Sergio Calizza, 32 anni, è assessore alle politiche giovanili nel comune di Magliano de’ Marsi. Sin dalla più tenera età ha sempre voluto impegnarsi nel sociale: per molti anni educatore nell’Azione Cattolica Ragazzi, organista dall’età di 9 anni, attualmente direttore e primo organista della Schola cantorum presso il Convento di San Domenico, per molti anni è stato anche educatore dell’Azione cattolica. E’ laureando in Medicina e Chirurgia e segue con particolare interesse le problematiche giovanili, soprattutto sul fronte della prevenzione al disagio.

Cosa l’ha spinta ad affrontare e, diciamo così, specializzarsi nelle problematiche dello sviluppo e dell’integrazione giovanile nell’ambito della pubblica amministrazione?
Dare concrete soluzioni politiche a concreti problemi sociali.
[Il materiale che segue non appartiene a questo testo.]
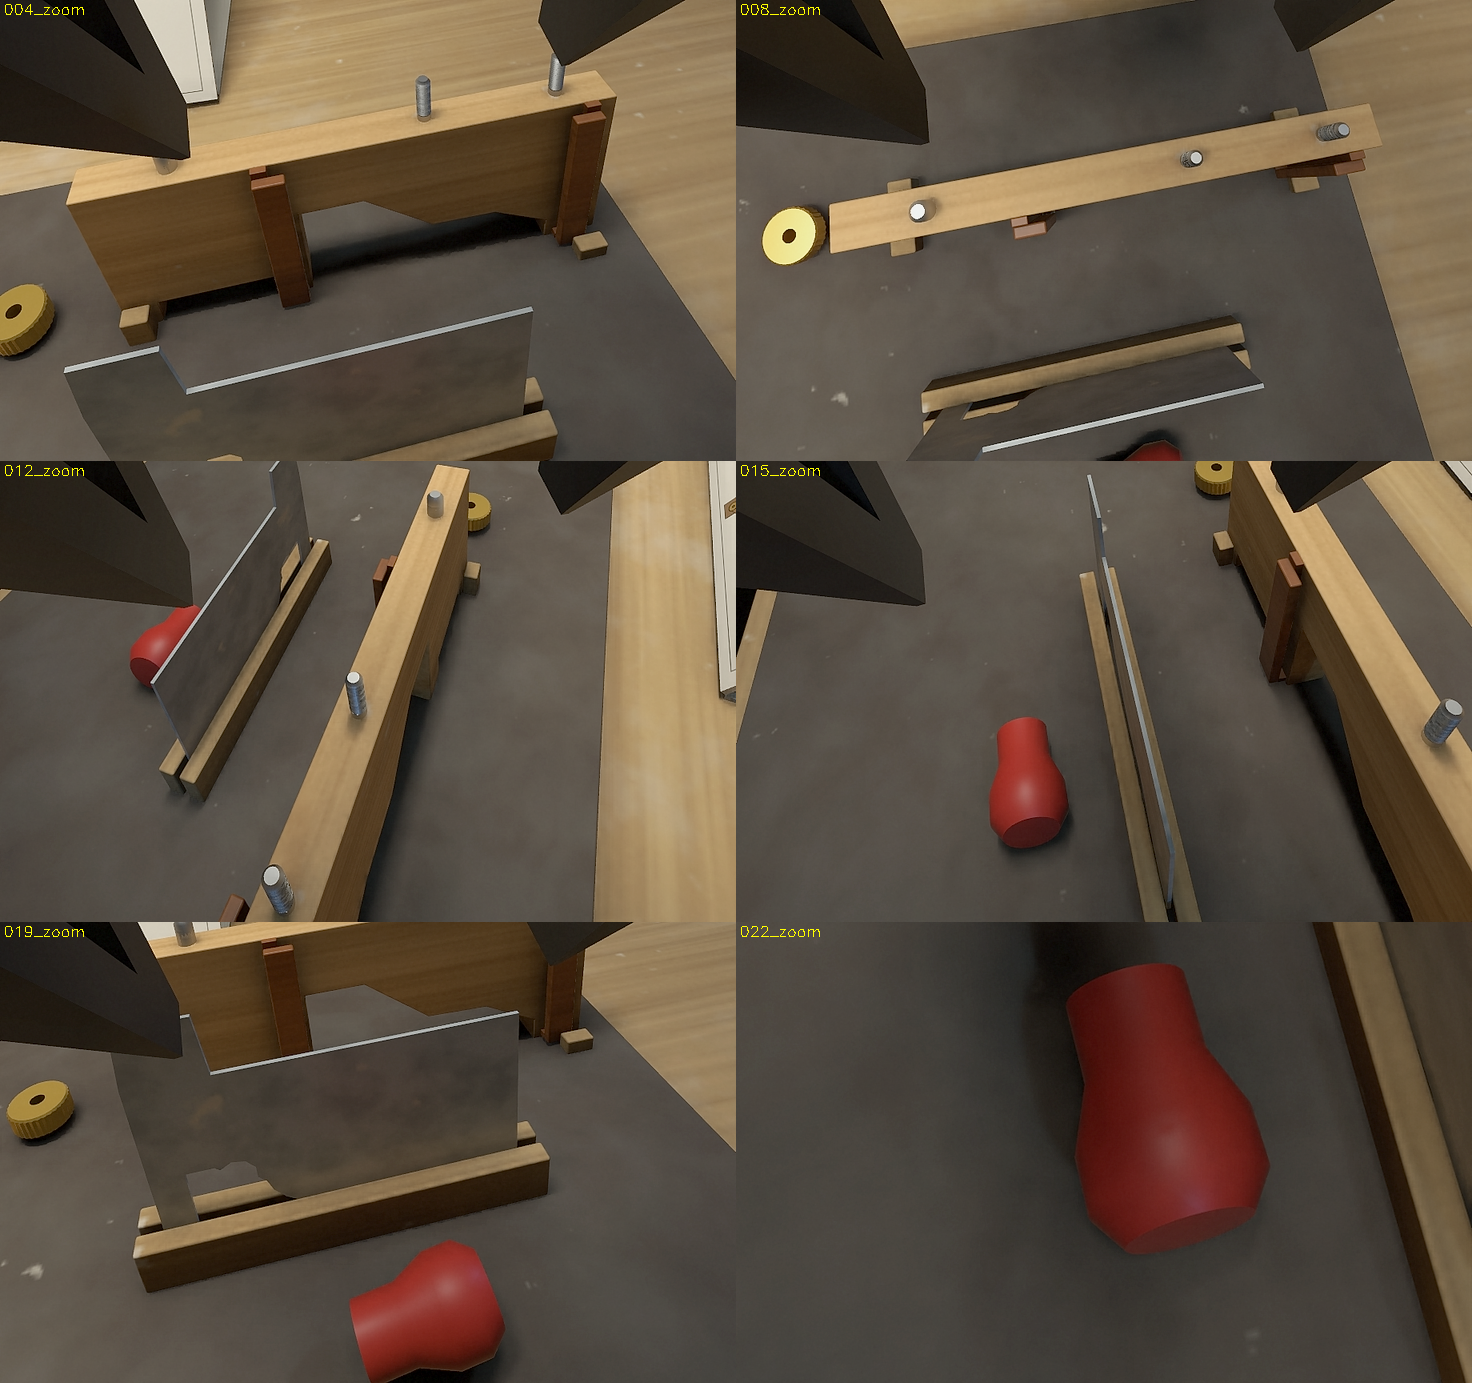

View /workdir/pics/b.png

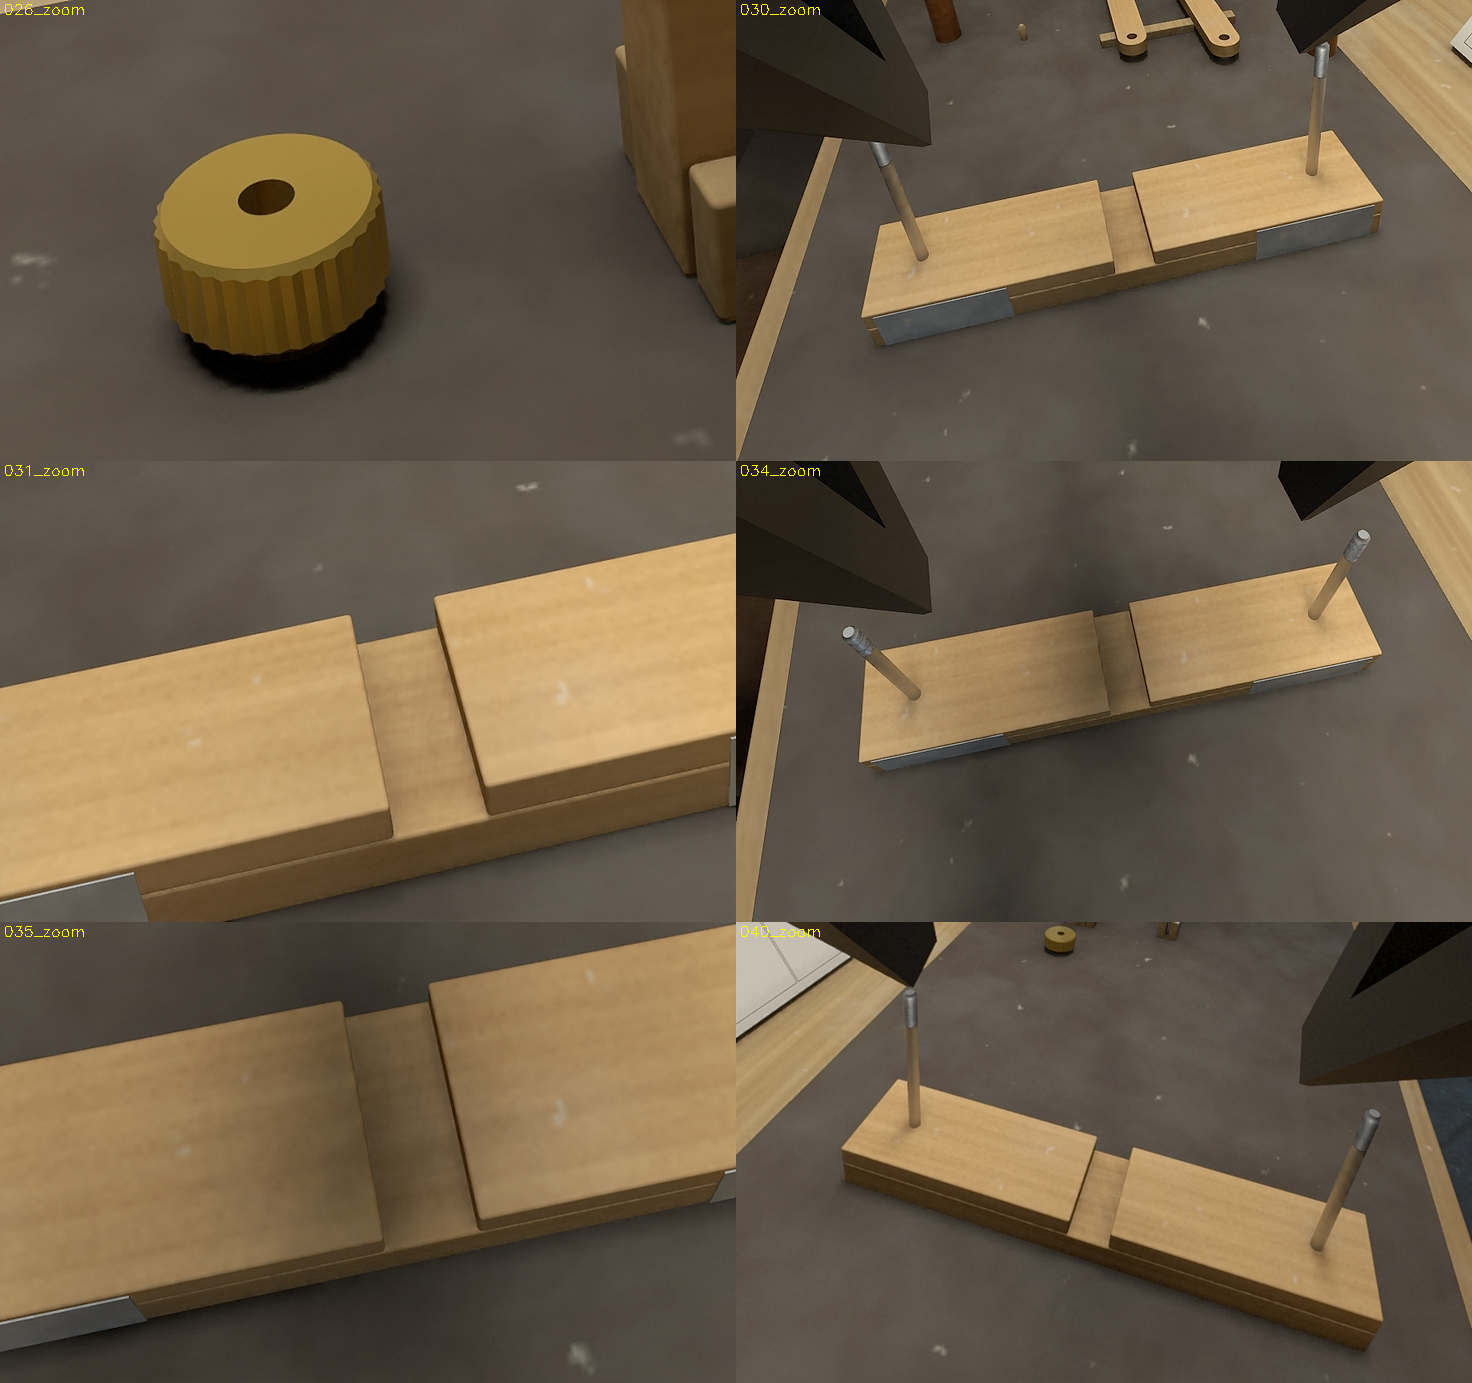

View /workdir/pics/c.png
La necessità, cioè, di innovare profondamente il welfare della realtà locale in cui vivo ma soprattutto colmare l’assoluta assenza di politiche giovanili nel vero senso del termine. C’è una totale ignoranza del mondo giovanile che oggi vive di esteriorità: c’è un bisogno di apparire, di essere visti. Bisogna comprendere le ragioni dei comportamenti, anziché limitarsi alla semplice osservazione degli stessi.

In una locuzione: questione generazionale. Ma è vero che i giovani in politica sono un valore aggiunto oppure la loro inesperienza è una zavorra?
E’ necessaria una generazione di terzo millennio per risolvere i problemi del terzo millennio. La politica di oggi ha perso il suo fascino perché non indica la strada, non parla al futuro del Paese ed in particolare al cuore delle giovani generazioni. Il travolgente successo di Barack Obama ci insegna che è necessario non perdere mai la capacità di credere in ciò che ancora non si vede, non perdere mai la capacità di accendere la speranza di scaldare i cuore, di far sognare. Ideali e visione uniti a concretezza e pragmatismo. Da qui può venire la linfa di vita nuova capace di aiutare il nostro Paese a superare la crisi morale e sociale in cui è caduto.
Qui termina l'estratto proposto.